Opinião

Zungueira moderna

Edna Cauxeiro

Polegar, indicador, médio, anelar e mindinho. São os nomes científicos dos dedos das mãos. A cronista, que enquanto estudante, muitas vezes não percebia a necessidade de estudar determinadas lições, agradeceu em silêncio, no seu íntimo, aos pais por a terem colocado na escola e à mão pesada da dona Josefa (Zé) pelo rigor com que educou e instruiu os filhos, sobretudo a segunda, primeira menina, que vos escreve.

17/04/2022  Última atualização 08H35
Em seguida, faz um zoom na mão direita da zungueira sentada ao seu lado. As unhas postiças, ligeiramente compridas e pintadas a preto chamam a sua atenção. Além da cor incomum que usou, a dona da mão perdeu unhas nos dedos médio e mindinho. Para algumas mulheres, era motivo suficiente para correr ao salão com o intuito de repor as unhas. Mas a zungueira tem mais com o que se preocupar. Na mesma mão em que lhe faltam duas unhas postiças está um telefone digital, no qual faz a seguinte operação matemática: 19×6.500. O resultado da conta parece agradá-la. Visivelmente animada, dirige-se à cronista e pede o telefone emprestado. Ambas partilham o assento num mini-autocarro com destino à Cidade do Kilamba.   
                 

"Mana, tem saldo? Pode me dar só uma chamada?”. A mana satisfaz-lhe o pedido.

"Alô, Má (diminutivo de mana) Bela? É a Zita. Já despachei todas as caixas, a seis mili, assim estou a vir alí para fazermos as contas. Estás em casa? Estou a vir, então”, desligou, devolvendo o telefone à cronista que percebeu o motivo da satisfação da zungueira.

Além do acréscimo que fez, de 500 Kz em cada caixa (não se sabe de quê), portanto 500 Kz×19 seria o seu lucro, ainda teria direito a uma percentagem da venda. Jovem inteligente, pensou a autora do texto. As suas qualidades não se resumem ao intelecto. É fisicamente pequena, mas vistosa. De igual modo, tem um rosto bonito e usa tranças de linha em bom estado. Só o cheiro a calor lhe diminui a boa impressão que causa, inicialmente, nas pessoas.

Mas a pessoa que a observava atentamente, naquele momento, preferiu não dar importância ao odor da passageira sentada ao seu lado. Nada que a abertura da janela do veículo, para que a brisa entrasse ao recinto do mesmo não resolvesse.      

Era tarde de sol ardente, que castigava quem andava à pé ou em automóvel sem ar condicionado.  Quem por isso já passou tem, certamente, alguma noção, ainda que errônea, do que que seria um resumo do inferno.              
       

Nenhum perfume francês ou desodorizante de qualidade superior sobrevive à exposição ao sol luandense.  
                  

Zita adormece. Está cansada, coitada. Pensou a passageira ao lado. A viagem segue. À medida que uns vão descendo, outros sobem. Zita acorda muitos minutos depois e percebe que a sua paragem ficara para trás.

"Eh, cobrador, me deixa no Onze. Eu tinha de ficar na paragem do Calemba II”. Levanta-se, agradece e despede-se da passageira que a deixou ligar para a Má Bela.

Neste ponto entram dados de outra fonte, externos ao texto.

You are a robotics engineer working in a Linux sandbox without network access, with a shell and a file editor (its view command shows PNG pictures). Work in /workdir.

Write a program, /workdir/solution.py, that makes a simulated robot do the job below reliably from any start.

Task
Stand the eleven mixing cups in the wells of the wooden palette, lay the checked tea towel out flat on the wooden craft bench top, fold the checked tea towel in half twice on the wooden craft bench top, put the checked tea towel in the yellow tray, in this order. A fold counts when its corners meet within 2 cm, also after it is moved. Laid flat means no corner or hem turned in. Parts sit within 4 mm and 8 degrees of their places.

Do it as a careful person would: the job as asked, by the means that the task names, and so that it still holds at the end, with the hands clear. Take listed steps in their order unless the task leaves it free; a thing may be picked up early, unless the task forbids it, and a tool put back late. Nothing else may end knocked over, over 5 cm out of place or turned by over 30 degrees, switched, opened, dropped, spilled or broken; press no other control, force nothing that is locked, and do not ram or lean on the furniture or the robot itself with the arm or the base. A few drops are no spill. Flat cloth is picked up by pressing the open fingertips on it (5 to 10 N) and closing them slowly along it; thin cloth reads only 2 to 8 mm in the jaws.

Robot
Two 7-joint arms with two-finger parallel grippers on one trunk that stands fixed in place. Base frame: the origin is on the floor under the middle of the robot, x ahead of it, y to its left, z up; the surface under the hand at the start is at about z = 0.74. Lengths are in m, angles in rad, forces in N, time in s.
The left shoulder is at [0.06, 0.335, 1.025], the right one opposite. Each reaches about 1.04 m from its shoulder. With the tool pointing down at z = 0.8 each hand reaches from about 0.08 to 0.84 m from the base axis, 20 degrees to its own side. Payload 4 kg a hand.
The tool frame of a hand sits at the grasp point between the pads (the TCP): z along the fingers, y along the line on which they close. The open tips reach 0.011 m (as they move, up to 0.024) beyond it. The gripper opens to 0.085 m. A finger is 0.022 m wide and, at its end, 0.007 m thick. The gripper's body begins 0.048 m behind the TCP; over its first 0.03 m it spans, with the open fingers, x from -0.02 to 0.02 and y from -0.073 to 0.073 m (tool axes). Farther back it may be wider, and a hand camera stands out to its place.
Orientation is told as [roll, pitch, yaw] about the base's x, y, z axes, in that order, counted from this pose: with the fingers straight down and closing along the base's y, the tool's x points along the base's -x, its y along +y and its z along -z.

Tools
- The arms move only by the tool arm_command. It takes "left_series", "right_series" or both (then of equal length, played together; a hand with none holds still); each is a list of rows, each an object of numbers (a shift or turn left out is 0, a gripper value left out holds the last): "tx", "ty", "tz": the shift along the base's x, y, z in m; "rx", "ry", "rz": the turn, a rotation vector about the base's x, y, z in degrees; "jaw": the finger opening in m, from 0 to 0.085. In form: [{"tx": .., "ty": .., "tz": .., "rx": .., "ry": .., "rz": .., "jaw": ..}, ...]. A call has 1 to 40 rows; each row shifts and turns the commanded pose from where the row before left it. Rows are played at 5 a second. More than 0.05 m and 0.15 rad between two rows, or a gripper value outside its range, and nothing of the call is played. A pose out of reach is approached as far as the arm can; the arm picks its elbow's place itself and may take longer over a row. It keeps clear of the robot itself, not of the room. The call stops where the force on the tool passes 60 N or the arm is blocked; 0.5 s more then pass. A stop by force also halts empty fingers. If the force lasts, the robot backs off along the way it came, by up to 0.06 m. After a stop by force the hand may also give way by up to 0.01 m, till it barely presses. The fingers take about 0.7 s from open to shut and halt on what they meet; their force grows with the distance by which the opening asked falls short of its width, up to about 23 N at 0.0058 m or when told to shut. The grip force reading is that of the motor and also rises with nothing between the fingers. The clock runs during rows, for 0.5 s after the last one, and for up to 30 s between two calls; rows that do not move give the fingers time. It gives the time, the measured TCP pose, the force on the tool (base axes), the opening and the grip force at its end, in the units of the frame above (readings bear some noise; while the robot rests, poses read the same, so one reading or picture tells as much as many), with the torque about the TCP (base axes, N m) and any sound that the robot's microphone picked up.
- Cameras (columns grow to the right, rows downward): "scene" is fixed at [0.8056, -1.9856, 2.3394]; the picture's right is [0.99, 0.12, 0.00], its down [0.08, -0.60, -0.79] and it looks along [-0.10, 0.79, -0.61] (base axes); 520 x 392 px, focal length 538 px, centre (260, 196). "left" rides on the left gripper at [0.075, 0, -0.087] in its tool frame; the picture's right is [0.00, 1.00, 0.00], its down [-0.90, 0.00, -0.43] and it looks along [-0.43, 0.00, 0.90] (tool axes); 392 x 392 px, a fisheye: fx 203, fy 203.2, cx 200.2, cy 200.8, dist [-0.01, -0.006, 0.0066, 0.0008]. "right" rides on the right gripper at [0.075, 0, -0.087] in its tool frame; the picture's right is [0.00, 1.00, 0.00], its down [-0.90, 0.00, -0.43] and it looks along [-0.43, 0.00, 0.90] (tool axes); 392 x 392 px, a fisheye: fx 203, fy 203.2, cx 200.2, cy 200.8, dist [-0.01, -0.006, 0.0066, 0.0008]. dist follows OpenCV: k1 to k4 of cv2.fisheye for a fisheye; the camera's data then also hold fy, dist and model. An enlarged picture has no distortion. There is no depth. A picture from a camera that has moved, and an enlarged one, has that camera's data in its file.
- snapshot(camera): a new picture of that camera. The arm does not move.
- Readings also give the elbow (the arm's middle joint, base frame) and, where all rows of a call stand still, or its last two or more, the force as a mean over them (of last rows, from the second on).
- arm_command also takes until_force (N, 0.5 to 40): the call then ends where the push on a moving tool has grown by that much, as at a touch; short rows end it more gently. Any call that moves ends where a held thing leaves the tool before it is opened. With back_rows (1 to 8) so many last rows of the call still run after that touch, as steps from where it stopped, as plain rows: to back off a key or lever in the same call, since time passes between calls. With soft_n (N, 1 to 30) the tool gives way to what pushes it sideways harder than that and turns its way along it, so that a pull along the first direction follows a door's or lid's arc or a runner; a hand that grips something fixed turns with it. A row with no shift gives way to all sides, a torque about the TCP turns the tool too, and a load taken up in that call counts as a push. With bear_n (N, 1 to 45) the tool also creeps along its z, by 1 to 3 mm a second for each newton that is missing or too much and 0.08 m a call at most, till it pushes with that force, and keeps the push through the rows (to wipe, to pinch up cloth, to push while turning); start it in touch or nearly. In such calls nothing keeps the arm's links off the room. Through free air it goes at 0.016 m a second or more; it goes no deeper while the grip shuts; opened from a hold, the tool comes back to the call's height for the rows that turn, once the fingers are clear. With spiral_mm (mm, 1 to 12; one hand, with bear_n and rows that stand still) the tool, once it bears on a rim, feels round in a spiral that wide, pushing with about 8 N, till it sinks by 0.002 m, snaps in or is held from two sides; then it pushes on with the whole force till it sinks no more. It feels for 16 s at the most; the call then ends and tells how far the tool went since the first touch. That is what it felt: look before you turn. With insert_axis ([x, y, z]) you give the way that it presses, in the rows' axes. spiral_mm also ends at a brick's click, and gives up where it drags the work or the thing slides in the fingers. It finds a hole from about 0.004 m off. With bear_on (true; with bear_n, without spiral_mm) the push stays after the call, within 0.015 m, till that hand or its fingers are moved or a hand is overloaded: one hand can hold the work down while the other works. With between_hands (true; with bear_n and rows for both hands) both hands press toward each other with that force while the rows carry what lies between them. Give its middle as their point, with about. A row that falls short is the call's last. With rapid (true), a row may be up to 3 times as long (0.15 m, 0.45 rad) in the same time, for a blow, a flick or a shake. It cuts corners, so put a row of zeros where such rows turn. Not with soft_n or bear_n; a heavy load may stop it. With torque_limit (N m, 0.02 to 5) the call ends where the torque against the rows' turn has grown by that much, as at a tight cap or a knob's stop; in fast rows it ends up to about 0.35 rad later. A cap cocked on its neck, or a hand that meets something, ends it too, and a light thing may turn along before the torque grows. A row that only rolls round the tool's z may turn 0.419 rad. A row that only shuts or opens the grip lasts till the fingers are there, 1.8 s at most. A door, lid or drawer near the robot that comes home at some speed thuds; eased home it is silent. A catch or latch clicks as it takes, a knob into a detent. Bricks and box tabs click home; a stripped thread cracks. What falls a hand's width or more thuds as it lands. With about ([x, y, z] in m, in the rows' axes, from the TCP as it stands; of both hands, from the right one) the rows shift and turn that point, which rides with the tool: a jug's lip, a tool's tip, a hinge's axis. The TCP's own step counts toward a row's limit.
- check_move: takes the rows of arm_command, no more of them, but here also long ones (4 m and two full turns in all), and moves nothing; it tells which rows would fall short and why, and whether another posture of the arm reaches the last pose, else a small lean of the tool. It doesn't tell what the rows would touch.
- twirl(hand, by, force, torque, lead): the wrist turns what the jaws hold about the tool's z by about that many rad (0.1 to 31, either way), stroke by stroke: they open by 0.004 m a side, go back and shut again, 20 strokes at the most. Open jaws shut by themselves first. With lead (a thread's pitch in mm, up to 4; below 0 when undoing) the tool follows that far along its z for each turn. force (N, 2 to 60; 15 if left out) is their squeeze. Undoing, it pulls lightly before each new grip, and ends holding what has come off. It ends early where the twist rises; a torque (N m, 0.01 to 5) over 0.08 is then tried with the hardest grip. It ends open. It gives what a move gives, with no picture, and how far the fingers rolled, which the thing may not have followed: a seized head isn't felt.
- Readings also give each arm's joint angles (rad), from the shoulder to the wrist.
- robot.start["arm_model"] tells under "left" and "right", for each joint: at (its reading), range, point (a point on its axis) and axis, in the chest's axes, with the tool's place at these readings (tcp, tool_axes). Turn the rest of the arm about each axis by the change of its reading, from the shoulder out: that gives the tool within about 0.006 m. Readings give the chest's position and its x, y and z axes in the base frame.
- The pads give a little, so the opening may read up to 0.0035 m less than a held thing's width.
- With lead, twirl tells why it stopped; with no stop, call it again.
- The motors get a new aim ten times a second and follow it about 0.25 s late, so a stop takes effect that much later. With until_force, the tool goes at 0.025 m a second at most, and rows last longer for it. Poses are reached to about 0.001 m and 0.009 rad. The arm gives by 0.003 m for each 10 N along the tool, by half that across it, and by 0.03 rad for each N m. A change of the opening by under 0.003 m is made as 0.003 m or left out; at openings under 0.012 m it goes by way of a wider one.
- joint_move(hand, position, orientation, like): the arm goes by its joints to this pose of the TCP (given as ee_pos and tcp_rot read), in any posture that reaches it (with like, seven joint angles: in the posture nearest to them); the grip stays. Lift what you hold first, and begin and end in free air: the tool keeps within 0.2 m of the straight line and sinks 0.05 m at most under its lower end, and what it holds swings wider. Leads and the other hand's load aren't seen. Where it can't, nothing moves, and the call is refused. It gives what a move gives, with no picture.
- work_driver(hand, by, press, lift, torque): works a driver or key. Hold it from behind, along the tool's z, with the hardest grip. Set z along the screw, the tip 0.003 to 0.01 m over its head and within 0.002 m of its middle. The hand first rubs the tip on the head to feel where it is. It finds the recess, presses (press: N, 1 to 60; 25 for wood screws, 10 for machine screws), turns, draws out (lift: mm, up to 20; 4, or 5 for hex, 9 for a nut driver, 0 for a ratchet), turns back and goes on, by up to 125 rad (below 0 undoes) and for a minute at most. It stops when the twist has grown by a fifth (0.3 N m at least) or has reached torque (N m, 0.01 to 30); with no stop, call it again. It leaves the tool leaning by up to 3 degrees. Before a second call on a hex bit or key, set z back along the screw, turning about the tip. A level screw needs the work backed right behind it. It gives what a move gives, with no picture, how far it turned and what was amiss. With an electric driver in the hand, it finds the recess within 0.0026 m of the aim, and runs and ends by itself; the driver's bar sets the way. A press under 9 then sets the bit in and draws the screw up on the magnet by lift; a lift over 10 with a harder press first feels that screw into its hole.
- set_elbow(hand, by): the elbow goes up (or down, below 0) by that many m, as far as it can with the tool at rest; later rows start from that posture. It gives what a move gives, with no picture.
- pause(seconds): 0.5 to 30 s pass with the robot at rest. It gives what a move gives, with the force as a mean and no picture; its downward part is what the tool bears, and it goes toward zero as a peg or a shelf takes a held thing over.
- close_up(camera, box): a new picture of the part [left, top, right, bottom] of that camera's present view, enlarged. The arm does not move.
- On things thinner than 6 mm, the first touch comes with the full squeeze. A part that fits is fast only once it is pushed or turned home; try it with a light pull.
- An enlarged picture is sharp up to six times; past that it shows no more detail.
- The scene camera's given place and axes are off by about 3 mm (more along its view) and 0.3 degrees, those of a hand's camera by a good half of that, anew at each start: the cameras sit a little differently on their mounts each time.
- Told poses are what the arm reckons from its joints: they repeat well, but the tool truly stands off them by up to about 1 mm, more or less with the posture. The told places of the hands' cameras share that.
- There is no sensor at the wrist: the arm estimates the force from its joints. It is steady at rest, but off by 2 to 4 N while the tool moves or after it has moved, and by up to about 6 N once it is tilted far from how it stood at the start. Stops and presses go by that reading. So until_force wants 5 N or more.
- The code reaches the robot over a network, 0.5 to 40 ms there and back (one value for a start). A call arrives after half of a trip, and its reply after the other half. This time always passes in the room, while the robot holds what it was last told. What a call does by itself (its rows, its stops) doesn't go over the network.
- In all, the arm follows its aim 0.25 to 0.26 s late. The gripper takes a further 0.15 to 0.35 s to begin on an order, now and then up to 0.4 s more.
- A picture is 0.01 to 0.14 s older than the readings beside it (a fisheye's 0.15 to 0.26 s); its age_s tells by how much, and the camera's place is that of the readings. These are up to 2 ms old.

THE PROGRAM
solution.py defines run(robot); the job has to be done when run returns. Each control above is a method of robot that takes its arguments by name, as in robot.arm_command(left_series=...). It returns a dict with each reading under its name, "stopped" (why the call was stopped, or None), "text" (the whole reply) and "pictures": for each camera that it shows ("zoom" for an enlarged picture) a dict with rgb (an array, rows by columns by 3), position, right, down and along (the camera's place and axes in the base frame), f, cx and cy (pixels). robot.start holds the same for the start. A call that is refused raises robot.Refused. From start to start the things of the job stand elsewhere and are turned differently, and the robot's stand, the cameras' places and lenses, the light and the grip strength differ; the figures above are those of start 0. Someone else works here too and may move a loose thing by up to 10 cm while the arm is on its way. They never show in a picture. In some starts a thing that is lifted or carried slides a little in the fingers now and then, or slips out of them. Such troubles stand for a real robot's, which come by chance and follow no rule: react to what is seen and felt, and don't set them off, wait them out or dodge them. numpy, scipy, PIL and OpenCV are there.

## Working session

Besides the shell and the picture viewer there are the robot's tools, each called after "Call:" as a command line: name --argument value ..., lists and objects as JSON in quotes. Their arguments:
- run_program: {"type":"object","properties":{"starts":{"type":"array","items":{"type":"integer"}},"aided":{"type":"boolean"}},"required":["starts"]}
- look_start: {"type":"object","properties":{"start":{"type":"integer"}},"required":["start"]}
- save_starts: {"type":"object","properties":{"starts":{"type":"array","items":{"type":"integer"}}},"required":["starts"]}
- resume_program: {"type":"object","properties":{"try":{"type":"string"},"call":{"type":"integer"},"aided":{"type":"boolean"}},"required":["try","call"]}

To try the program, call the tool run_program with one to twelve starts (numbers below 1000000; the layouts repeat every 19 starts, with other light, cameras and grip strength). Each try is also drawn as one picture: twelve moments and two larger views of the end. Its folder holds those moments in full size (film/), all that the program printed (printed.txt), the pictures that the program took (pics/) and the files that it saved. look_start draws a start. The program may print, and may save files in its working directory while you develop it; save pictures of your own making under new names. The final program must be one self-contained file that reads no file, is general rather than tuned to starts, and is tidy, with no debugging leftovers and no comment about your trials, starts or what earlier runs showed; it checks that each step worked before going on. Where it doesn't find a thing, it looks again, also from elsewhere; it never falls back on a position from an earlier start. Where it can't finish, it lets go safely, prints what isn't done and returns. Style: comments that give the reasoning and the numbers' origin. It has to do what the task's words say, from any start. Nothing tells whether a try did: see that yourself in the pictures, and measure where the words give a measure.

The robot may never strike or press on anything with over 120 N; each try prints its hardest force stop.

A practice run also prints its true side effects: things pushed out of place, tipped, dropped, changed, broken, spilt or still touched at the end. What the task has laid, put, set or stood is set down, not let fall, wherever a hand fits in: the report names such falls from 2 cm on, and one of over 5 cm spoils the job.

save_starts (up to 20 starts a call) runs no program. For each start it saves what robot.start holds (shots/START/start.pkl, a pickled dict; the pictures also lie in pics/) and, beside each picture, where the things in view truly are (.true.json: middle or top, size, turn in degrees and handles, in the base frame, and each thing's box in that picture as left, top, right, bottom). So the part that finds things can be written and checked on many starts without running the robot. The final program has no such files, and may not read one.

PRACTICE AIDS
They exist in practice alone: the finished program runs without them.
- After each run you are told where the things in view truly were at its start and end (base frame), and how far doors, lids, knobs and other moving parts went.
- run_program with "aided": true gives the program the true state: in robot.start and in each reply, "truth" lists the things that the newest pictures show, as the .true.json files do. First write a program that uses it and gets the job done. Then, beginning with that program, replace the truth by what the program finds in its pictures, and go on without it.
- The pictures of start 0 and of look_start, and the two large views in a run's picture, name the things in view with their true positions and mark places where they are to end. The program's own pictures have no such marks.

"Mana fica bem. Obrigada yá?!”. Ao mesmo tempo vira-se e pede que outra passageira se levante para que tire debaixo do assento o seu balde. Zita desce com o balde na mão.      
    

O seu lugar é ocupado por um jovem bem vestido, cujo aroma deixa evidente que não passou o dia debaixo do sol que perfumou Zita com um cheiro "pouco simpático”, apesar da sua aparência bem cuidada.     
                        

Ou seria a falta de higiene o problema da zungueira moderna, de unhas postiças? A cronista nunca vai saber a resposta.      
   

Mas Zita é exemplo da força e da coragem da mulher africana. Não importa se, por vezes, não cheire a flores. O seu esforço diário, na busca do pão de cada dia, a iliba desse pequeno "delito higiénico”. Pelo menos enquanto estiver no exercício das suas funções, debaixo do sol abrasador que enfeita os dias de quem teve o privilégio de ter nascido em país tropical como Angola.

Um bem haja a todas as Zitas do mundo.